Social media expert Amy Gibbs, Digital Communications and Content Strategy Manager at the Australian and New Zealand Institute of Insurance and Finance, accepts peer-to-peer insurance is not far removed from traditional models.

But it can still have a major impact, she says.

“These companies are gaining traction and, indeed, many were thought up initially to counter bad experiences consumers have had with traditional insurance companies,” she told insuranceNEWS.com.au.

“While they often have bonuses such as receiving a percentage of your premiums back if the pool doesn’t make a claim, what they are really selling as a benefit is a consumer-centric ideology.

“Nearly all these start-ups use language along the lines of ‘making insurance fair, trustworthy and transparent’ in their marketing.

“They are also beneficial in that they use technology that is current, making the insurance process easy and painless for the customer.”

Most other industries have been disrupted, she says, and insurance can expect the same.

“Insurtech start-ups are quicker, aren’t encumbered by legacy technology, have lower overheads due to different business models, and are looking at new ways of insuring, such as on-demand insurance with increased personalisation.

“Perhaps most importantly, they put a huge focus on the consumer – and mean it.”

Pooling people into smaller groups should reduce claims, and fraudulent claims in particular.

“People are less likely to claim against friends and family than they are a faceless insurance giant,” Dr Gibbs says.

But that raises the question of what happens to those who are considered a greater risk.

They won’t be welcomed into a smaller group of self-selected peers, so will they be left out in the cold?

Insurance Partner at Deloitte Rick Shaw believes peer-to-peer is a good idea, with genuine potential. He describes the concept as “tech-facilitated micro mutuals”.

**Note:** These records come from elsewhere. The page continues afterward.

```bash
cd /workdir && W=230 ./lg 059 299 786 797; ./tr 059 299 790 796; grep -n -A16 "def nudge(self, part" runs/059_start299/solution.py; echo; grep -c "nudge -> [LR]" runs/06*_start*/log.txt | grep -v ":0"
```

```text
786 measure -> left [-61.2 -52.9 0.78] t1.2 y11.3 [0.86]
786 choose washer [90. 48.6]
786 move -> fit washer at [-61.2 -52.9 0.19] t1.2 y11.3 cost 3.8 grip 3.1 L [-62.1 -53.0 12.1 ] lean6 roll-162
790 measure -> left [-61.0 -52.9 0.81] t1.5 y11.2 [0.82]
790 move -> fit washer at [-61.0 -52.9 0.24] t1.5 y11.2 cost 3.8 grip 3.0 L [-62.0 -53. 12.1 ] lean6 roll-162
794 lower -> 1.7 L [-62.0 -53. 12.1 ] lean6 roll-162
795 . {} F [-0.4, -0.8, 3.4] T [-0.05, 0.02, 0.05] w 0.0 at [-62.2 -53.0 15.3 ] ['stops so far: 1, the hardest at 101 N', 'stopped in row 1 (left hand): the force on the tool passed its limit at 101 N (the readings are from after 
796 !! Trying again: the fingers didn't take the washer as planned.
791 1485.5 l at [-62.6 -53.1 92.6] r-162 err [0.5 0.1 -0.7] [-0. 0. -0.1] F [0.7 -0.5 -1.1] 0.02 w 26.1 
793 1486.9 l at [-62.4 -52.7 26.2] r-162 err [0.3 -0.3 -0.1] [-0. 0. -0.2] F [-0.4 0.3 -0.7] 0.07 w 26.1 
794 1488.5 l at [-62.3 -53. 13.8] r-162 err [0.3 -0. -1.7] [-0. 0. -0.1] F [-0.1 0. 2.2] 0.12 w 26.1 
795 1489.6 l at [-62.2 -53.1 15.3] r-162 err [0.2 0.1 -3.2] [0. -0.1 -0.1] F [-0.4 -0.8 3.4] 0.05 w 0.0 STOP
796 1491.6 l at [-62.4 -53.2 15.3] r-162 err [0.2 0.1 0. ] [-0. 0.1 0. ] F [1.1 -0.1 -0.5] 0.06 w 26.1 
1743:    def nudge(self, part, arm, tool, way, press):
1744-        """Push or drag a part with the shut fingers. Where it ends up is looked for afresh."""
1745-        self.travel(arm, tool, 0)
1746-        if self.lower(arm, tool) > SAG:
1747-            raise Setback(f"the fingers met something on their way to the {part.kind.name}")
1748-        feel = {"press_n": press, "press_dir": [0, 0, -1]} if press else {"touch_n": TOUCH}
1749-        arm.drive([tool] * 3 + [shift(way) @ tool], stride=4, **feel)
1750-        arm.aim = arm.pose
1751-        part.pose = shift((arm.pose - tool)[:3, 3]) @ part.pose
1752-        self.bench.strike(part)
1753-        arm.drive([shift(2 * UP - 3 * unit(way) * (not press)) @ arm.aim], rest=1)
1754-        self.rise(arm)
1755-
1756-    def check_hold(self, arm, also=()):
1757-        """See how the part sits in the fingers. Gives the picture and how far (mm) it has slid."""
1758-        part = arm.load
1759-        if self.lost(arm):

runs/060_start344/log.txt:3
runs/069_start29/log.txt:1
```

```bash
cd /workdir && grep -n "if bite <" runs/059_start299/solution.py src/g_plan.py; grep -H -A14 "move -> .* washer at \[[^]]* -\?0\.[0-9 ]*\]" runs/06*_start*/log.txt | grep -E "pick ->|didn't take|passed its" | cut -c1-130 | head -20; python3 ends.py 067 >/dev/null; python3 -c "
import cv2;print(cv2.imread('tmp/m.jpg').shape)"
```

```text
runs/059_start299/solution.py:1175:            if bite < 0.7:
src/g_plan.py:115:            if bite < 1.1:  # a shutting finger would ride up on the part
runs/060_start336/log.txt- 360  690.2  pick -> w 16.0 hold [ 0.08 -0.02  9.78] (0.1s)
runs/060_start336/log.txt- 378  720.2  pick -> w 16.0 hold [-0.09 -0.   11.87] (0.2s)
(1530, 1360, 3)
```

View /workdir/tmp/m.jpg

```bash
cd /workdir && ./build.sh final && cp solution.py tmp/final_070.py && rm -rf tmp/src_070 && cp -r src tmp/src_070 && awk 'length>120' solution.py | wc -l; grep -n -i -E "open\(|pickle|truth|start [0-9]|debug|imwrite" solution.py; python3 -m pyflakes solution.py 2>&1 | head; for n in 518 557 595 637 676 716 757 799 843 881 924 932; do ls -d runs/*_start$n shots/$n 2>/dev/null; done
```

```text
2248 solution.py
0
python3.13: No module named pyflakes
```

“When was the last time you made a claim on your insurance? If you don’t tend to claim, wouldn’t you like to be able to be pooled with others with a similar record?

“Insurers tend to group us with like risks, but the internet allows us to disintermediate, and we might want to have some say in it ourselves.”

Mr Shaw believes Australia’s regulatory environment makes it hard for new entrants – but not impossible.

“Established players are being a little complacent if they think they can innovate as quickly as start-ups,” he told insuranceNEWS.com.au.

“That said, the majors are a lot more innovative than they were five years ago.” 

The Insurance Council of Australia (ICA) says it and its members “continue to monitor the development of peer-to-peer insurance models operating in overseas markets”, to anticipate any regulatory issues.

“Australian general insurers recognise the benefits of competition in driving innovation, higher industry standards and better consumer outcomes,” spokesman Campbell Fuller said.

“However, ICA believes it is vital that all like businesses operating in a market are subject to the same laws and regulations, in the interests of fairness and consumer protection.”

It remains to be seen whether peer-to-peer models can truly offer better-value cover.

However, the combination of consumer-focused rhetoric and technological innovation could still be a powerful draw.

“Recent history is littered with the corpses of giant companies that thought they could ignore technological and consumer change,” Dr Gibbs said. “Incumbents still have time to stay on top, but they have to adopt new thinking and ways of business – now.”